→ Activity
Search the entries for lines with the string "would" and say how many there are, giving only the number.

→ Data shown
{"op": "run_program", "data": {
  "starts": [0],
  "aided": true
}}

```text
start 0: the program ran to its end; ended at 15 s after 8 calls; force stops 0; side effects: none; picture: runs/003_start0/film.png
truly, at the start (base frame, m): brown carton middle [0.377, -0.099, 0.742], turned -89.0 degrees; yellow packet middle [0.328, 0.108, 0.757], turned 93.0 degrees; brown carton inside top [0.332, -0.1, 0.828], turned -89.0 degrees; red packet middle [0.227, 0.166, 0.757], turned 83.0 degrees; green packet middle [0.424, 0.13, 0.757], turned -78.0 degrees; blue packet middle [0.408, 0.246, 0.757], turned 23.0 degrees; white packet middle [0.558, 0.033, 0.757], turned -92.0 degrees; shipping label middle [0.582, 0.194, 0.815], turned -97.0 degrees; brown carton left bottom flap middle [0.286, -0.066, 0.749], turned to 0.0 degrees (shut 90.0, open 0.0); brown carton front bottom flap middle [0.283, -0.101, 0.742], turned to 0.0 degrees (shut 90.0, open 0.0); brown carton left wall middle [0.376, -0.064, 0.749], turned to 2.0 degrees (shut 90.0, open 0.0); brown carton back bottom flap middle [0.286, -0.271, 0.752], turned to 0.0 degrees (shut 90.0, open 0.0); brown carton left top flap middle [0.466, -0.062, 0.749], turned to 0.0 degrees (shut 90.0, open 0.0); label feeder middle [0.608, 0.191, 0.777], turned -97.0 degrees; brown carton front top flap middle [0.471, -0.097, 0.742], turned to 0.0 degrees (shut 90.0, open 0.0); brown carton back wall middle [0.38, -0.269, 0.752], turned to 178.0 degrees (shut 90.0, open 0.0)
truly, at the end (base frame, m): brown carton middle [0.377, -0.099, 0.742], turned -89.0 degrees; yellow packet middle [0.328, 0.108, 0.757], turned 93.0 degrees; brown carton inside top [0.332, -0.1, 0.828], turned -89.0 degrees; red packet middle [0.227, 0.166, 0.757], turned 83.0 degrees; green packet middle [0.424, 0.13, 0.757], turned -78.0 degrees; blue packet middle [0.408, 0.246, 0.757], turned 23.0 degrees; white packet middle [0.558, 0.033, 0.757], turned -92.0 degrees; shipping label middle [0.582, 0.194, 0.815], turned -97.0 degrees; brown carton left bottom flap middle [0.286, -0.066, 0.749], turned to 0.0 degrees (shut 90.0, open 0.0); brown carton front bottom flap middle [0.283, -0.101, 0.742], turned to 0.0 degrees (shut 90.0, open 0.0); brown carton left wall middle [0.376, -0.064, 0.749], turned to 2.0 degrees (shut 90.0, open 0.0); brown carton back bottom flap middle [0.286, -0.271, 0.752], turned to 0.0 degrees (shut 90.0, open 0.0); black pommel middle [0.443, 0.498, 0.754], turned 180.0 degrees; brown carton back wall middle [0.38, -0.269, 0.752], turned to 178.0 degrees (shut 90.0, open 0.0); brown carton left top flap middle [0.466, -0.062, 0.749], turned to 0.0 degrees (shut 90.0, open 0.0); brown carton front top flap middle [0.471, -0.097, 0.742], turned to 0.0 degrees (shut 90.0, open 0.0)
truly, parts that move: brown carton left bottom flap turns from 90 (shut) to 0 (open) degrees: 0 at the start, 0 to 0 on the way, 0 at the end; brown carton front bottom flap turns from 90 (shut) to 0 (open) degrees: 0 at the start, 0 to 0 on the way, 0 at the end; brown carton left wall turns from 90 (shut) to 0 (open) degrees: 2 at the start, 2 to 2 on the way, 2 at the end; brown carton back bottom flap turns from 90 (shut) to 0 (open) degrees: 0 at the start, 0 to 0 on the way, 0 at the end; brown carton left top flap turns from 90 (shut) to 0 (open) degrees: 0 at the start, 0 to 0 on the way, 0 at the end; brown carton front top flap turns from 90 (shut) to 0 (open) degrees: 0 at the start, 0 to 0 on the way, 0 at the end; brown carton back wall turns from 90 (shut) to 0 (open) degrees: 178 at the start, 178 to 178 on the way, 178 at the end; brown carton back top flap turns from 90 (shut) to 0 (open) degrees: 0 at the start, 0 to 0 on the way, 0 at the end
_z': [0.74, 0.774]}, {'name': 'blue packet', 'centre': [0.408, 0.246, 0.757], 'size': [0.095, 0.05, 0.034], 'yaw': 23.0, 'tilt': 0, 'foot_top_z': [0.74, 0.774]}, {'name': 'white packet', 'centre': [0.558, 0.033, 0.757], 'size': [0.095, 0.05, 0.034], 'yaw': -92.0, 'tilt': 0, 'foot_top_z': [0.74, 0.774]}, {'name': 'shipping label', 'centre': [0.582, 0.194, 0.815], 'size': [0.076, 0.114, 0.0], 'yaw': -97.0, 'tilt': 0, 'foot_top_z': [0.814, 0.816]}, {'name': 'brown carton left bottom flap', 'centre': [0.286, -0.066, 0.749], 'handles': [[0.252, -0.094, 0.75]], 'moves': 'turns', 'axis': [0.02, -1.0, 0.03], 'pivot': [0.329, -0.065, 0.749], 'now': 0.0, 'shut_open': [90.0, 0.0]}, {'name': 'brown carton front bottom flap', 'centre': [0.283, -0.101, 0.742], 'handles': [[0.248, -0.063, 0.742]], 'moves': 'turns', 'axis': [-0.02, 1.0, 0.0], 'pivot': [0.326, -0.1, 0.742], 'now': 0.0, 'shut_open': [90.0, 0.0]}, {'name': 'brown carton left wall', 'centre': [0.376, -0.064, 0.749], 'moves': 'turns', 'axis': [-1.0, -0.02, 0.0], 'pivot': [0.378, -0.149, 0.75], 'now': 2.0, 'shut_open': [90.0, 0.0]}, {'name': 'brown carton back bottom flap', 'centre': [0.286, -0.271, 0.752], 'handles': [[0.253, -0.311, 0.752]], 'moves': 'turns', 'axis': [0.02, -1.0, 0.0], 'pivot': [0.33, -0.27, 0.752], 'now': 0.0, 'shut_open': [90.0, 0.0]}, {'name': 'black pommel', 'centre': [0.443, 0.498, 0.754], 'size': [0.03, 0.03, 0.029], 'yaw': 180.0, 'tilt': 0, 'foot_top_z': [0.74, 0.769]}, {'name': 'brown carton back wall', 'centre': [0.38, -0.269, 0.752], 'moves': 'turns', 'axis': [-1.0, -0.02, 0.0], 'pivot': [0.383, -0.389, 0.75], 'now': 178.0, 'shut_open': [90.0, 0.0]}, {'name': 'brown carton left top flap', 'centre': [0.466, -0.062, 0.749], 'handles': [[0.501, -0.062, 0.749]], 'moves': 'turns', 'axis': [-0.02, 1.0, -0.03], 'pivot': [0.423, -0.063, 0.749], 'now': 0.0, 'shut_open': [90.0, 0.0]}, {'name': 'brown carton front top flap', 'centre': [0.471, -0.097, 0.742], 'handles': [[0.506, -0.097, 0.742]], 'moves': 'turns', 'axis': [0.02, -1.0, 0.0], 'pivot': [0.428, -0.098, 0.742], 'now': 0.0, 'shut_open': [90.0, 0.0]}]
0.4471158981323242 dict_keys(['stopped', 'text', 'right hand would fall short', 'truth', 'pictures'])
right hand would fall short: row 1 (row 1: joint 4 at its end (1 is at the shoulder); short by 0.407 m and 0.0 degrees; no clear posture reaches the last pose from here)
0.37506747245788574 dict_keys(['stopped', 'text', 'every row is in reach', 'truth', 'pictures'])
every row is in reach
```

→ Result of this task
2